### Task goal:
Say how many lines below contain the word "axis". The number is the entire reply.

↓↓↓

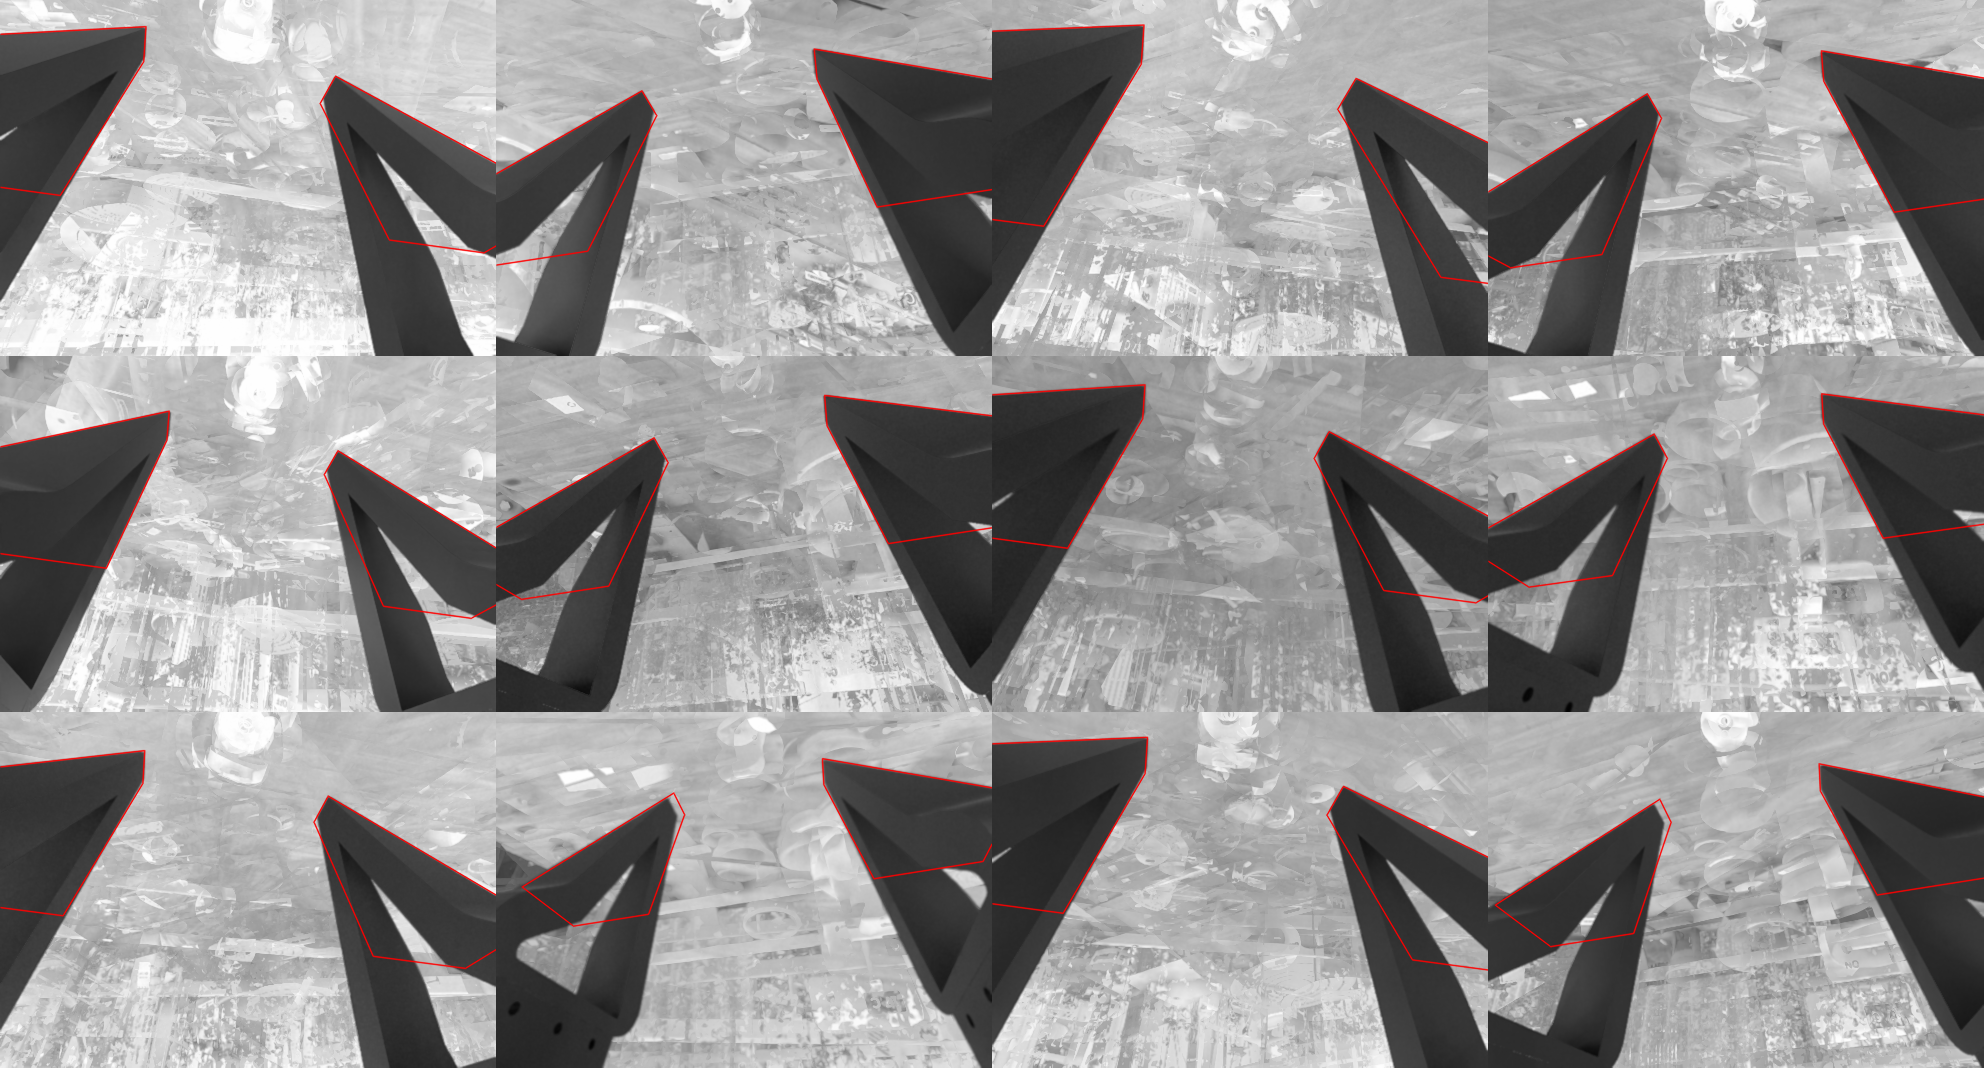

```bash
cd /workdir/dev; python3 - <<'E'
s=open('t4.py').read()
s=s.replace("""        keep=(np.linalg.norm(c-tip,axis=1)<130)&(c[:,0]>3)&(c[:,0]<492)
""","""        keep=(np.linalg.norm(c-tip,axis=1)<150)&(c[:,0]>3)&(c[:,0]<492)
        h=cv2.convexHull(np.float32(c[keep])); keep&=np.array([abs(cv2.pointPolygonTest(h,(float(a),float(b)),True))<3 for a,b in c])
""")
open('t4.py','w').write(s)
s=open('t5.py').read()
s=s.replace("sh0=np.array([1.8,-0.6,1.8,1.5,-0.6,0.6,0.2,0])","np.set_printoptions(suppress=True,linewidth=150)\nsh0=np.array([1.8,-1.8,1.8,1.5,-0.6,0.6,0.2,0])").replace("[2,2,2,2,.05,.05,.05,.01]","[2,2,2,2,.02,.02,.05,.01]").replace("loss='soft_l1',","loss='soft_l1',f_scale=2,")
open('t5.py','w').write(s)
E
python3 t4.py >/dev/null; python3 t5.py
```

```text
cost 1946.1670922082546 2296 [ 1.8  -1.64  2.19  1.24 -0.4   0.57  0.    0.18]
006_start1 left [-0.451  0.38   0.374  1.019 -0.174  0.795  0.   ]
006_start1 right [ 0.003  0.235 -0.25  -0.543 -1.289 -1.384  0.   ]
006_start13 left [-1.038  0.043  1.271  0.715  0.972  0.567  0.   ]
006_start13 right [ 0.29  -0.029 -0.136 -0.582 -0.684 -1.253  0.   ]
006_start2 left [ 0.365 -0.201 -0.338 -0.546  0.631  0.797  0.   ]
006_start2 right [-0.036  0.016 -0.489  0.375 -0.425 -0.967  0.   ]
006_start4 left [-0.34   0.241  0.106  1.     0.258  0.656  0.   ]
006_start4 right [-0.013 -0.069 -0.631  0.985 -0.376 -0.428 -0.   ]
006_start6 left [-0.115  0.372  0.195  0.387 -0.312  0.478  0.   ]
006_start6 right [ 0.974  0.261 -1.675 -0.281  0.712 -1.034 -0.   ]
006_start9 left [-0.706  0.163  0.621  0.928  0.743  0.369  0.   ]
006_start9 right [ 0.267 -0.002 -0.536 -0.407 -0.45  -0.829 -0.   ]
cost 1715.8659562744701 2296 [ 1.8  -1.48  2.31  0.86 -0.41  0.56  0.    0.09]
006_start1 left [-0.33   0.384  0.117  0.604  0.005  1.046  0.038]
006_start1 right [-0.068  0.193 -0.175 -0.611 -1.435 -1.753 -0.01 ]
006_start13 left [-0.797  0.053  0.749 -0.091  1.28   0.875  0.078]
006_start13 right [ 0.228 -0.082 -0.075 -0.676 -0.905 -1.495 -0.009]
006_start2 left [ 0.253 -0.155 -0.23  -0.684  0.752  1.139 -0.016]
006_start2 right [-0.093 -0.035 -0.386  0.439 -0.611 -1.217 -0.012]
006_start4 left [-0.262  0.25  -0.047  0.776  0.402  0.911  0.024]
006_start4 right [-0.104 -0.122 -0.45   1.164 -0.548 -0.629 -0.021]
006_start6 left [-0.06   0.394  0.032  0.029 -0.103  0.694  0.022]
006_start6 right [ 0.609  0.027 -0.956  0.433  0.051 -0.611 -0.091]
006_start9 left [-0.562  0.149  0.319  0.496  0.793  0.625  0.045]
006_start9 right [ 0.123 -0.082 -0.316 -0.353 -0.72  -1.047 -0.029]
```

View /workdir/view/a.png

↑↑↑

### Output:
2